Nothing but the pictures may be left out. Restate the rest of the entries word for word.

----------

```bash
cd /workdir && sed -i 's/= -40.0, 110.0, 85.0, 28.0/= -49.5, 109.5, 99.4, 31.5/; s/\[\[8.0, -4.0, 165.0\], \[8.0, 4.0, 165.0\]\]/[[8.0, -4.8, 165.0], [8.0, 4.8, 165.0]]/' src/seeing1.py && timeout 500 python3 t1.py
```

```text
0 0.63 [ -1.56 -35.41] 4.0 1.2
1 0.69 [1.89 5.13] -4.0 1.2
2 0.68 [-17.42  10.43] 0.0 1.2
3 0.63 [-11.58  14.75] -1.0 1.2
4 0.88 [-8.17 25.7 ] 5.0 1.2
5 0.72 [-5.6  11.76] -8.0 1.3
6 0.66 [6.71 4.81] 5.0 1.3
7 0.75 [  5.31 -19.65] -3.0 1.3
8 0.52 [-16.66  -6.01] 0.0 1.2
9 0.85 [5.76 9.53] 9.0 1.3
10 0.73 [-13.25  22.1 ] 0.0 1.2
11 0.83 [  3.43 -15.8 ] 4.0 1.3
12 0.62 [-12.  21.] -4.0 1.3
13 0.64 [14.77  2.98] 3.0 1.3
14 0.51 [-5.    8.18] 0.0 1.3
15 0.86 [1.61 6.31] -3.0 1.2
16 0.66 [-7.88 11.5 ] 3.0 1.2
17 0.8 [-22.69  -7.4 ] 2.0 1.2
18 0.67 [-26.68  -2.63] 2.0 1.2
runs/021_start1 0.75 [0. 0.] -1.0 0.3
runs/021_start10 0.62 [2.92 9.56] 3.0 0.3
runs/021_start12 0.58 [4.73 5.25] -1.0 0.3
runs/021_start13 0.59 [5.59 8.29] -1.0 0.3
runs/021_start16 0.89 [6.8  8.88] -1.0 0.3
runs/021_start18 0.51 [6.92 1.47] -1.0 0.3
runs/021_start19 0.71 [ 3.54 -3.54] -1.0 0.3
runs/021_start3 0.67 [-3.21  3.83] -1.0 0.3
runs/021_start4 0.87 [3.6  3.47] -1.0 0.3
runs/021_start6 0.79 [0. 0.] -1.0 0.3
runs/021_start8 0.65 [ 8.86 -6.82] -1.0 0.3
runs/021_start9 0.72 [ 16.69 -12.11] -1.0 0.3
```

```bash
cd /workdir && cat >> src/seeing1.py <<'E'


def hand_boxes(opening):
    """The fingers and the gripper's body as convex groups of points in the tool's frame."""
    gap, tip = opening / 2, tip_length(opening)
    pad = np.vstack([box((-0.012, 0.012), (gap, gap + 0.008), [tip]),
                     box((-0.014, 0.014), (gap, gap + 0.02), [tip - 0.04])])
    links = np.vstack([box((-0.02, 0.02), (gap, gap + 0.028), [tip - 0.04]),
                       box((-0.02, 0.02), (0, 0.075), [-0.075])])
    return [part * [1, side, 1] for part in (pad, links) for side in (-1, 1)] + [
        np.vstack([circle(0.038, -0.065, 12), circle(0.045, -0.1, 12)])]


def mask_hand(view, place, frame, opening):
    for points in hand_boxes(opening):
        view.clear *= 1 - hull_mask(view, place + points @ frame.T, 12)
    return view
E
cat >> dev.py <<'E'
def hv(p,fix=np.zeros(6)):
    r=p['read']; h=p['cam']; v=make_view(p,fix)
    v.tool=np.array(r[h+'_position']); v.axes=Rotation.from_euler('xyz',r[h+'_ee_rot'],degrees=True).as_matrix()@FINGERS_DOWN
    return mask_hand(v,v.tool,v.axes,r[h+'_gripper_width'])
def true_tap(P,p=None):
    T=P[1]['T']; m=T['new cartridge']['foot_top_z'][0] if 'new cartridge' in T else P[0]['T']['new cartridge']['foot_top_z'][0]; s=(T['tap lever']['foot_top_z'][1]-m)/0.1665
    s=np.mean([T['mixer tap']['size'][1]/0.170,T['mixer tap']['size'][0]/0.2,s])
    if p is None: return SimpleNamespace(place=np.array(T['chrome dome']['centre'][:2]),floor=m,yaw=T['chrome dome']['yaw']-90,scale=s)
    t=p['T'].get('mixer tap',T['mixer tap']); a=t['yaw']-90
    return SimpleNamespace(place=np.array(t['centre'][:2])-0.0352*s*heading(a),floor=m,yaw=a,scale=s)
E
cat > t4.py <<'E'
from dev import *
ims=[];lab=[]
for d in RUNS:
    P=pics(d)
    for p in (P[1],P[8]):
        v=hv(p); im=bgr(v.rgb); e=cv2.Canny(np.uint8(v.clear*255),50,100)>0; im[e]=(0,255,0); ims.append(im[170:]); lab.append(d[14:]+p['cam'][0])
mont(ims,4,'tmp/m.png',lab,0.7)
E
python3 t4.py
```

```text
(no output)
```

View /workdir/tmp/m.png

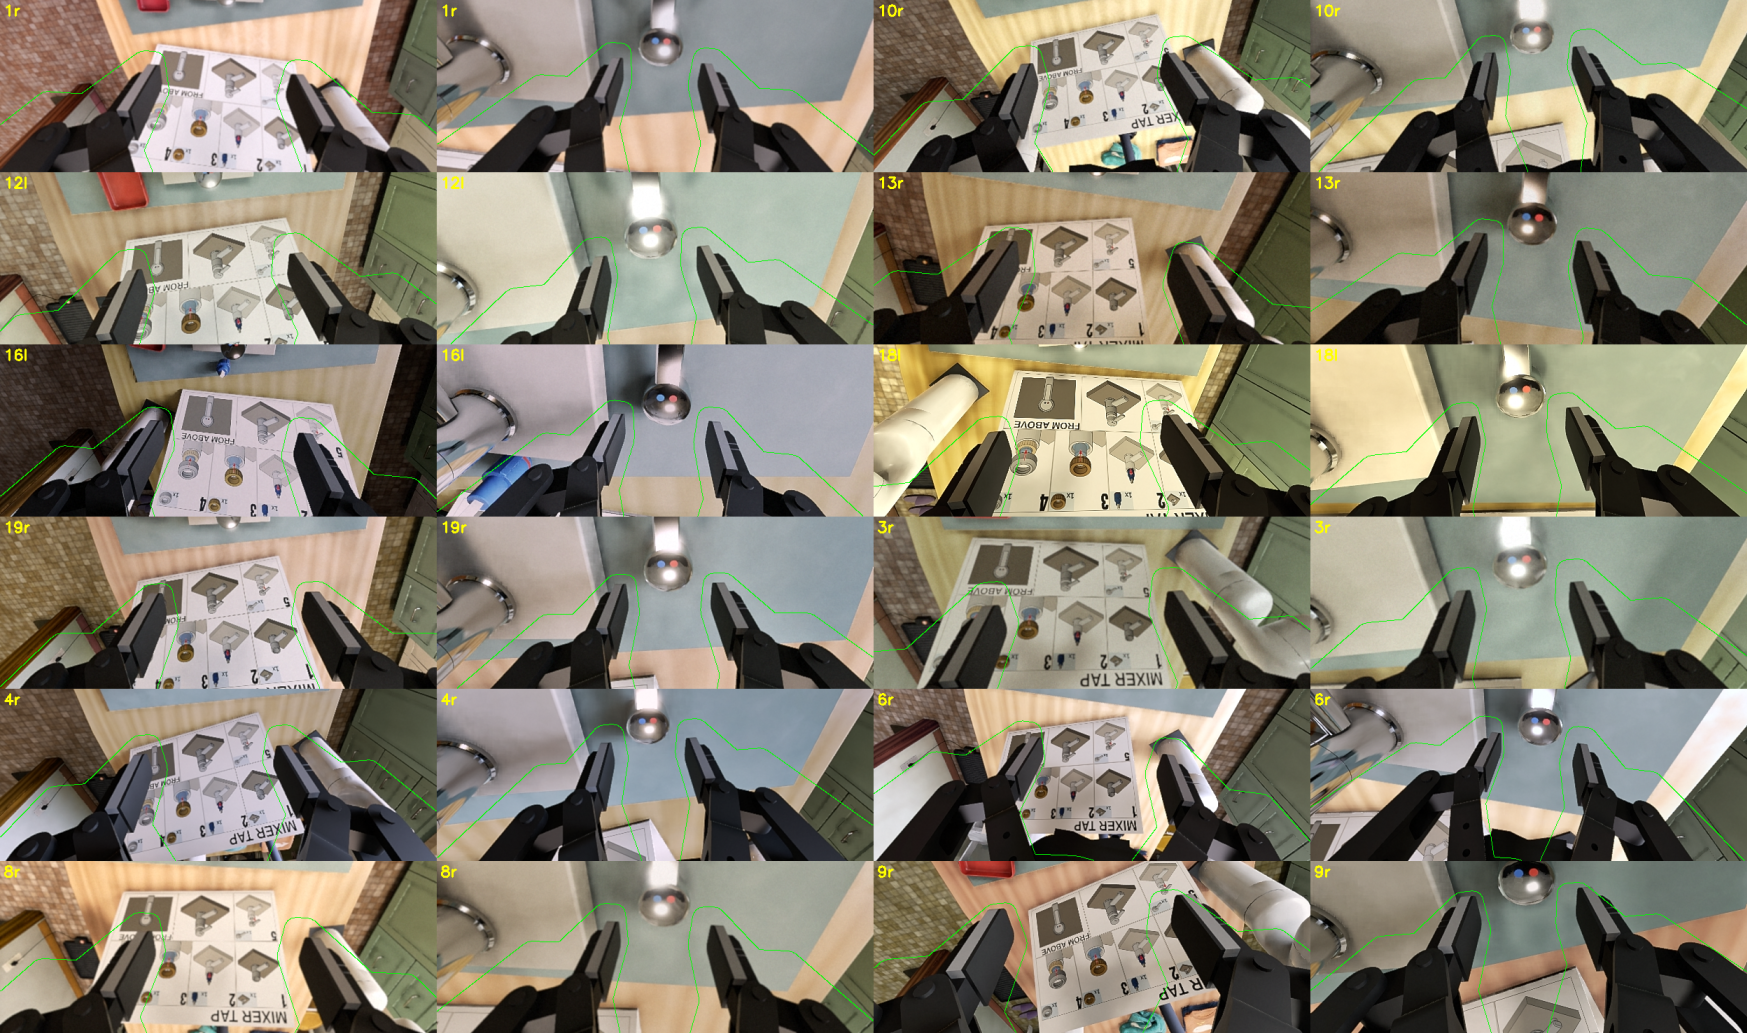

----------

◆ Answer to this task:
```bash
cd /workdir && sed -i 's/= -40.0, 110.0, 85.0, 28.0/= -49.5, 109.5, 99.4, 31.5/; s/\[\[8.0, -4.0, 165.0\], \[8.0, 4.0, 165.0\]\]/[[8.0, -4.8, 165.0], [8.0, 4.8, 165.0]]/' src/seeing1.py && timeout 500 python3 t1.py
```

```text
0 0.63 [ -1.56 -35.41] 4.0 1.2
1 0.69 [1.89 5.13] -4.0 1.2
2 0.68 [-17.42  10.43] 0.0 1.2
3 0.63 [-11.58  14.75] -1.0 1.2
4 0.88 [-8.17 25.7 ] 5.0 1.2
5 0.72 [-5.6  11.76] -8.0 1.3
6 0.66 [6.71 4.81] 5.0 1.3
7 0.75 [  5.31 -19.65] -3.0 1.3
8 0.52 [-16.66  -6.01] 0.0 1.2
9 0.85 [5.76 9.53] 9.0 1.3
10 0.73 [-13.25  22.1 ] 0.0 1.2
11 0.83 [  3.43 -15.8 ] 4.0 1.3
12 0.62 [-12.  21.] -4.0 1.3
13 0.64 [14.77  2.98] 3.0 1.3
14 0.51 [-5.    8.18] 0.0 1.3
15 0.86 [1.61 6.31] -3.0 1.2
16 0.66 [-7.88 11.5 ] 3.0 1.2
17 0.8 [-22.69  -7.4 ] 2.0 1.2
18 0.67 [-26.68  -2.63] 2.0 1.2
runs/021_start1 0.75 [0. 0.] -1.0 0.3
runs/021_start10 0.62 [2.92 9.56] 3.0 0.3
runs/021_start12 0.58 [4.73 5.25] -1.0 0.3
runs/021_start13 0.59 [5.59 8.29] -1.0 0.3
runs/021_start16 0.89 [6.8  8.88] -1.0 0.3
runs/021_start18 0.51 [6.92 1.47] -1.0 0.3
runs/021_start19 0.71 [ 3.54 -3.54] -1.0 0.3
runs/021_start3 0.67 [-3.21  3.83] -1.0 0.3
runs/021_start4 0.87 [3.6  3.47] -1.0 0.3
runs/021_start6 0.79 [0. 0.] -1.0 0.3
runs/021_start8 0.65 [ 8.86 -6.82] -1.0 0.3
runs/021_start9 0.72 [ 16.69 -12.11] -1.0 0.3
```

```bash
cd /workdir && cat >> src/seeing1.py <<'E'


def hand_boxes(opening):
    """The fingers and the gripper's body as convex groups of points in the tool's frame."""
    gap, tip = opening / 2, tip_length(opening)
    pad = np.vstack([box((-0.012, 0.012), (gap, gap + 0.008), [tip]),
                     box((-0.014, 0.014), (gap, gap + 0.02), [tip - 0.04])])
    links = np.vstack([box((-0.02, 0.02), (gap, gap + 0.028), [tip - 0.04]),
                       box((-0.02, 0.02), (0, 0.075), [-0.075])])
    return [part * [1, side, 1] for part in (pad, links) for side in (-1, 1)] + [
        np.vstack([circle(0.038, -0.065, 12), circle(0.045, -0.1, 12)])]


def mask_hand(view, place, frame, opening):
    for points in hand_boxes(opening):
        view.clear *= 1 - hull_mask(view, place + points @ frame.T, 12)
    return view
E
cat >> dev.py <<'E'
def hv(p,fix=np.zeros(6)):
    r=p['read']; h=p['cam']; v=make_view(p,fix)
    v.tool=np.array(r[h+'_position']); v.axes=Rotation.from_euler('xyz',r[h+'_ee_rot'],degrees=True).as_matrix()@FINGERS_DOWN
    return mask_hand(v,v.tool,v.axes,r[h+'_gripper_width'])
def true_tap(P,p=None):
    T=P[1]['T']; m=T['new cartridge']['foot_top_z'][0] if 'new cartridge' in T else P[0]['T']['new cartridge']['foot_top_z'][0]; s=(T['tap lever']['foot_top_z'][1]-m)/0.1665
    s=np.mean([T['mixer tap']['size'][1]/0.170,T['mixer tap']['size'][0]/0.2,s])
    if p is None: return SimpleNamespace(place=np.array(T['chrome dome']['centre'][:2]),floor=m,yaw=T['chrome dome']['yaw']-90,scale=s)
    t=p['T'].get('mixer tap',T['mixer tap']); a=t['yaw']-90
    return SimpleNamespace(place=np.array(t['centre'][:2])-0.0352*s*heading(a),floor=m,yaw=a,scale=s)
E
cat > t4.py <<'E'
from dev import *
ims=[];lab=[]
for d in RUNS:
    P=pics(d)
    for p in (P[1],P[8]):
        v=hv(p); im=bgr(v.rgb); e=cv2.Canny(np.uint8(v.clear*255),50,100)>0; im[e]=(0,255,0); ims.append(im[170:]); lab.append(d[14:]+p['cam'][0])
mont(ims,4,'tmp/m.png',lab,0.7)
E
python3 t4.py
```

```text
(no output)
```

View /workdir/tmp/m.png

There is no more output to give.